Film : El Futuro
Espagne, 2013, 67’
Réalisateur : Luis López Carrasco
Première française
Une métaphore ou comment plusieurs générations d’espagnols se sont abandonnés à la fête du capitalisme tardif, sans penser à la gueule de bois du néolibéralisme.

El Futuro, ça commence comme ça, dans le passé !
La célébration de la première victoire socialiste. La prononciation des promesses de l’époque: celles de la modernisation, du progrès et de la solidarité. Un écran noir.
Coupez !
On est en 1982.

Là, tout est réuni…
La nuit est dominée par un esprit d’euphorie. La victoire socialiste toute fraiche.
Un grand appart’ avec plusieurs pièces et différentes ambiances. Y’a du monde, à boire… Des verres qui se remplissent. Indéfiniment… Ca trinque, ça rit, ça s’observe, ça se découvre, ça se drague…
Ca parle de tout : de sexe, de famille, de progrès technologique, de mobilisation politique, d’emploi…
Ca danse.
On passe d’une pièce à l’autre, on a vraiment la sensation de faire partie de cette beuverie géante.
On écoute une musique des années 80, symbole du mouvement culturel créatif qui a touché l’Espagne pendant la période de transition démocratique : « La Movida Madrilena ».

On est en 1982 et on s’éclate.
En plus du son, les scènes sont filmées en 16mm. Esthétique Underground du cinéma espagnol des années 80, costumes rétro, maquillage coloré et déco défraîchie font le lien avec l’époque. Ils créent l’illusion historique.
Les changements de plans, brutaux, permettent de plonger pleinement dans l’ambiance de la fête.
Mais en réalité, on ne s’éclate pas longtemps. Très vite, une sensation pesante.
Des détériorations d’images, des bugs de sons, des flashs blancs semblent montrer les échecs du temps…
Petit à petit, la musique se fait plus lointaine, moins audible, jusqu’à disparaître complètement. On s’ennuie, on se demande combien de temps ça va durer ! On assiste à une sorte de déchéance dont on commence à se sentir exclu.
Des coupes abruptes, des plans de travers, floutés, surexposés, figés renforcent ce sentiment.
Et, alors quand la fête est ENFIN terminée.

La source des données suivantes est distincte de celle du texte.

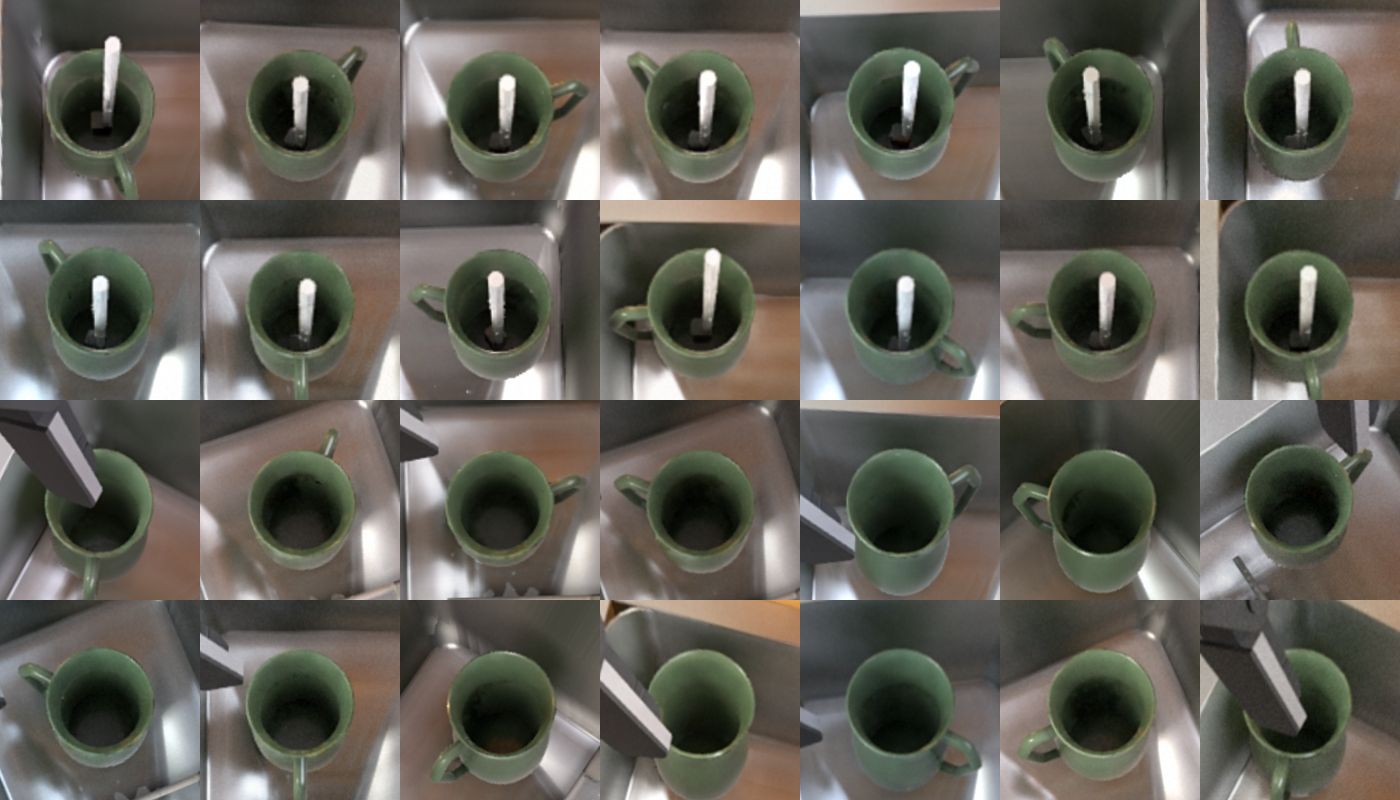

On est en 2014. Rien n’a changé. On s’est pris 30 ans, comme ça, dans la face, d’un coup.

En Espagne, en 1982, tout semblait possible. Mais « tout » s’est terminé, est arrivé très vite. Tout est comme « tombé » dans un trou noir.
On a la gueule de bois. Oui, on sort de la salle avec un mal de crâne et une certaine fébrilité, un peu perdu dans le passé, le présent, le futur.
30 ans de démocratie, résumés en 1h d’orgie. 30 ans au cours desquels l’Espagne se réveille, s’enivre, ravie de laisser derrière elle 40 ans de dictature et d’isolement.
Puis elle s’endort, embrasse et intègre, les yeux fermés, le discours néolibéral dominant de la scène internationale.

Il y a un proverbe français qui dit : « il n’y a pas de bonne fête, sans lendemain… ».
Dans El Futuro, justement, il n’y a pas de lendemain.
La fête est l’expression d’un sentiment de perte, d’un avenir incertain. Fragile, absent. Cette fête ne fait plus rêver. Et je n’ai pas été la seule à le penser.

Alors pour vous faire votre propre avis, El Futuro ne passe malheureusement plus dans le cadre du FID… Mais vous pouvez toujours rassasier votre curiosité à la vidéothèque du MUCEM.